The British crime thriller plays out a meat-and-potatoes (or bangers-and-mash) revenge story with suitable menace and more than a dash of Grand Guignol.

The British crime thriller “Bull” is named after a small-time gangster seeking vengeance, but it could be short for “bullet.” Compact, lethal and nearly unstoppable, Bull (Neil Maskell) hits his targets, one after another, even though he can look like a scruffy dad, which he also is. He’s on the war path against Norm (David Hayman, with a face of placid malice), his former boss, whose daughter, Gemma, he married. (They have a son.)

Bull was one of Norm’s heavies, until — as converging flashbacks reveal — Norm brought the hammer down on his son-in-law, years ago.

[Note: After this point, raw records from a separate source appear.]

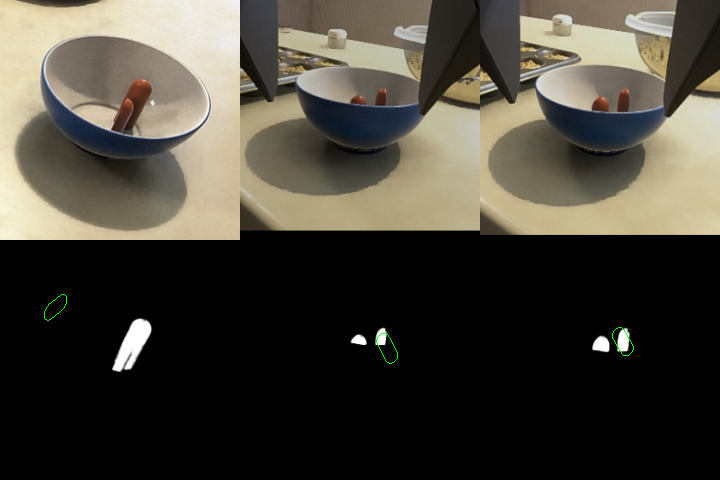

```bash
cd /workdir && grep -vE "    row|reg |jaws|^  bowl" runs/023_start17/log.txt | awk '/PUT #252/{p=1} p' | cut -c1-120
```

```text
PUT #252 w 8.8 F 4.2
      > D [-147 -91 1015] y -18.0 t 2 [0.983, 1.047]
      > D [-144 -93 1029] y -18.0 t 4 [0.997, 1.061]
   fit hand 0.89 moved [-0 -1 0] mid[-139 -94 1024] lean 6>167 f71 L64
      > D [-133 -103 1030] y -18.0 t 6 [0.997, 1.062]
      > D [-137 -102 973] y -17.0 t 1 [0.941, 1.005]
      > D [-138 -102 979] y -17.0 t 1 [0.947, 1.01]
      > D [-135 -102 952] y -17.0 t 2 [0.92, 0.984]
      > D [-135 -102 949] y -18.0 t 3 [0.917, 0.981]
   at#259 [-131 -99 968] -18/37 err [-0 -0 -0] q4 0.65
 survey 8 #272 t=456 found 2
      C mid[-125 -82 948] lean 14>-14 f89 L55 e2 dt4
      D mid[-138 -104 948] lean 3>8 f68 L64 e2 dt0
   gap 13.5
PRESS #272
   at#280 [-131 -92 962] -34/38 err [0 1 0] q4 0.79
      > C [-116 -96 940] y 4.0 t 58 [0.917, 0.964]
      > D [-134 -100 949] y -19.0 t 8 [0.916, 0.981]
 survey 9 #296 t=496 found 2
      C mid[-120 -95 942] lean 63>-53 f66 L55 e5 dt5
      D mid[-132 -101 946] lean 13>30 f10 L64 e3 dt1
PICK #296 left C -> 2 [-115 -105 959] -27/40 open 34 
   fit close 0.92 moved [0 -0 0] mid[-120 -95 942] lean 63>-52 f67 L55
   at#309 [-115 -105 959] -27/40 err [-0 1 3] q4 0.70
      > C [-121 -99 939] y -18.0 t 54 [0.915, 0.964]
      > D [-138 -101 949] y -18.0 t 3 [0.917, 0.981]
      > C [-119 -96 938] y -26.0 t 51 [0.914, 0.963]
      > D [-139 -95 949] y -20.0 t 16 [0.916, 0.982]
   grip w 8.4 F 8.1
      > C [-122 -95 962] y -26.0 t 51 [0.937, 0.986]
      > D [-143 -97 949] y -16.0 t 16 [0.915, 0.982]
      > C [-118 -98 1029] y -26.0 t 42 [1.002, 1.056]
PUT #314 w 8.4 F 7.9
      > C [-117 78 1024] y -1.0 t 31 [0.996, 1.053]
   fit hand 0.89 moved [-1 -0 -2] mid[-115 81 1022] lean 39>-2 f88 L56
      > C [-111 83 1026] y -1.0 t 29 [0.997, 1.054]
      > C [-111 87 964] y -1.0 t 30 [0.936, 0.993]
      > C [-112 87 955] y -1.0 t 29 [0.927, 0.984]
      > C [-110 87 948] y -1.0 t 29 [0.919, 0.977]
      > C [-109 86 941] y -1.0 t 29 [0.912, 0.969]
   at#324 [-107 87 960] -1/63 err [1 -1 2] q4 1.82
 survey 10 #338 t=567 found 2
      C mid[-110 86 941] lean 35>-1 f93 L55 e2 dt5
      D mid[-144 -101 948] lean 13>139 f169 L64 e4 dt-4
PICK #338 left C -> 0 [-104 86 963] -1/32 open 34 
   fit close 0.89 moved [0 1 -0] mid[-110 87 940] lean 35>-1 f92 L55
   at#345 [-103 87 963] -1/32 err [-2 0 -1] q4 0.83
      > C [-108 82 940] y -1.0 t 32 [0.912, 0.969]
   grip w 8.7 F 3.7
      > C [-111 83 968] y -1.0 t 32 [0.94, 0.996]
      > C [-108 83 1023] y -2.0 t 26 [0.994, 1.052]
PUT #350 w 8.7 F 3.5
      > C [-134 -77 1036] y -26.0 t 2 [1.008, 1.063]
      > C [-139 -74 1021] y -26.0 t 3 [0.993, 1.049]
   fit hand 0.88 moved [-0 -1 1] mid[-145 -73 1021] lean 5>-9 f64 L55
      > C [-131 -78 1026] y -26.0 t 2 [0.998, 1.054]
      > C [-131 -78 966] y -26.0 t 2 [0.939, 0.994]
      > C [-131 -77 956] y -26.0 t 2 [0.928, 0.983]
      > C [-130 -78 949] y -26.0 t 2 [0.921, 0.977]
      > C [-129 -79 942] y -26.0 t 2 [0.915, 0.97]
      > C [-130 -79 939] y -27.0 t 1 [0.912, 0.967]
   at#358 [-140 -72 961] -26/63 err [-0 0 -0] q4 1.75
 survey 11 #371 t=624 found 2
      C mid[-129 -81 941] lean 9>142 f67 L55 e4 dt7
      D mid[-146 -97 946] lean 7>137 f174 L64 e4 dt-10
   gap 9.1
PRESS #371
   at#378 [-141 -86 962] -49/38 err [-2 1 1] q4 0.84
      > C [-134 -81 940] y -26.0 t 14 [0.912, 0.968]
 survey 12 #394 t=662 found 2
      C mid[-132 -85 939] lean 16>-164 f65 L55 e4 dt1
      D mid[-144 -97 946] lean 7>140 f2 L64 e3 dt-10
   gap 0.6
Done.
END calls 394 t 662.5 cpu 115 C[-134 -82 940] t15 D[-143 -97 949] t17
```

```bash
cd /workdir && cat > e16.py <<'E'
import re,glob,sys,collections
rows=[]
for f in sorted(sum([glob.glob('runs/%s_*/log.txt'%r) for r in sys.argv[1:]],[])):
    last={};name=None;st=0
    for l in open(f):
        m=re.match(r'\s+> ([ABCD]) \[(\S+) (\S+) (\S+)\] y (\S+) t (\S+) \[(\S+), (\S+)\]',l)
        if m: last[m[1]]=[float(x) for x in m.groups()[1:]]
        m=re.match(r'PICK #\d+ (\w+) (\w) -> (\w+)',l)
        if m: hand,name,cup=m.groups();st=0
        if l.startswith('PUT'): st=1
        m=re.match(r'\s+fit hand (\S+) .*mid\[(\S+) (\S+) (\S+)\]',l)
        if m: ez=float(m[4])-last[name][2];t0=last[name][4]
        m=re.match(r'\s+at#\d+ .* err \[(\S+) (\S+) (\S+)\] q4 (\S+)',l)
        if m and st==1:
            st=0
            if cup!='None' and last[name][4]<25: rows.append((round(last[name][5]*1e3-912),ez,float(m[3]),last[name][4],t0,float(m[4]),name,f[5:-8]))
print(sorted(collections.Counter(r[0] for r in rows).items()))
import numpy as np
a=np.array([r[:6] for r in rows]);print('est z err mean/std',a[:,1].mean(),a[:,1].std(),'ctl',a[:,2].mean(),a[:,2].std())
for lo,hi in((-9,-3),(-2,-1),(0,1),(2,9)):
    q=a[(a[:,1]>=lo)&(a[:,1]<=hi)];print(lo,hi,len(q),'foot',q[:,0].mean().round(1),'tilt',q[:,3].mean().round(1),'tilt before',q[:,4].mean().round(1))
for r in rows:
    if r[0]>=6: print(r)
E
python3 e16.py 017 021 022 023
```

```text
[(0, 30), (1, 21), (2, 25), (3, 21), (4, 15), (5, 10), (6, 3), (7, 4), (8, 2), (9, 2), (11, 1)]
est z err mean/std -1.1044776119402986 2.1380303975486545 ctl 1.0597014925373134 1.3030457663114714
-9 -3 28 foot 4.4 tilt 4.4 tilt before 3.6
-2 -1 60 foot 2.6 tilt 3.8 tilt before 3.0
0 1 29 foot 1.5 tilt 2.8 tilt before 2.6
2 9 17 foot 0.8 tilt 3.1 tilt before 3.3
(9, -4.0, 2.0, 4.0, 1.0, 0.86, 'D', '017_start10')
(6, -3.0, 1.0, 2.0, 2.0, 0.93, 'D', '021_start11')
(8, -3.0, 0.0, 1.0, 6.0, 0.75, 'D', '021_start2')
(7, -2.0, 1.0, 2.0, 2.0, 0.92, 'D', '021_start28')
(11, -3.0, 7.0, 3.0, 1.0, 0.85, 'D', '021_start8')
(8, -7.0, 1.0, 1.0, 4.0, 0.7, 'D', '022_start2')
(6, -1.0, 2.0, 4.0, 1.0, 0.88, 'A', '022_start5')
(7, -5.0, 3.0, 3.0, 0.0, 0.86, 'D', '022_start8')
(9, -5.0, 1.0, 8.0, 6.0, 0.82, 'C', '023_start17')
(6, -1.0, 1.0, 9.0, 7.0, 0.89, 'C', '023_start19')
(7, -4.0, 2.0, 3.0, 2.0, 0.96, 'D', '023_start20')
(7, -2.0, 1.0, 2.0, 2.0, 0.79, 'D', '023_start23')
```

Now Bull has returned, and the writer-director, Paul Andrew Williams, embraces this meat-and-potatoes (or bangers-and-mash) revenge story and its humble hard-man setting, while making visual asides to the lovely Kent countryside and a garish fair. Almost amusingly, Norm’s crew wear construction safety vests between brutal shakedowns.

Williams stages the story’s sometimes grisly violence with variations in tempo, methods and mood, though Bull harbors a special fondness for mutilating people’s hands. It’s a world away from the cool of “The Limey,” another story of retribution that comes to mind because of the editorial shuffling and an echo of that film’s “Tell him I’m coming!” line. Williams and Maskell dip more into the cauldron of Grand Guignol, turning a gunfire ambush into an unholy apparition through slow motion and silhouettes.

The film’s rejiggered timeline is a little hard to follow, but the climax swings for the fences and shows an unashamed verve for tale-telling that warms the cockles.

Bull
Rated R for gory payback by a gangster who has thought of little else. Running time: 1 hour 28 minutes. In theaters.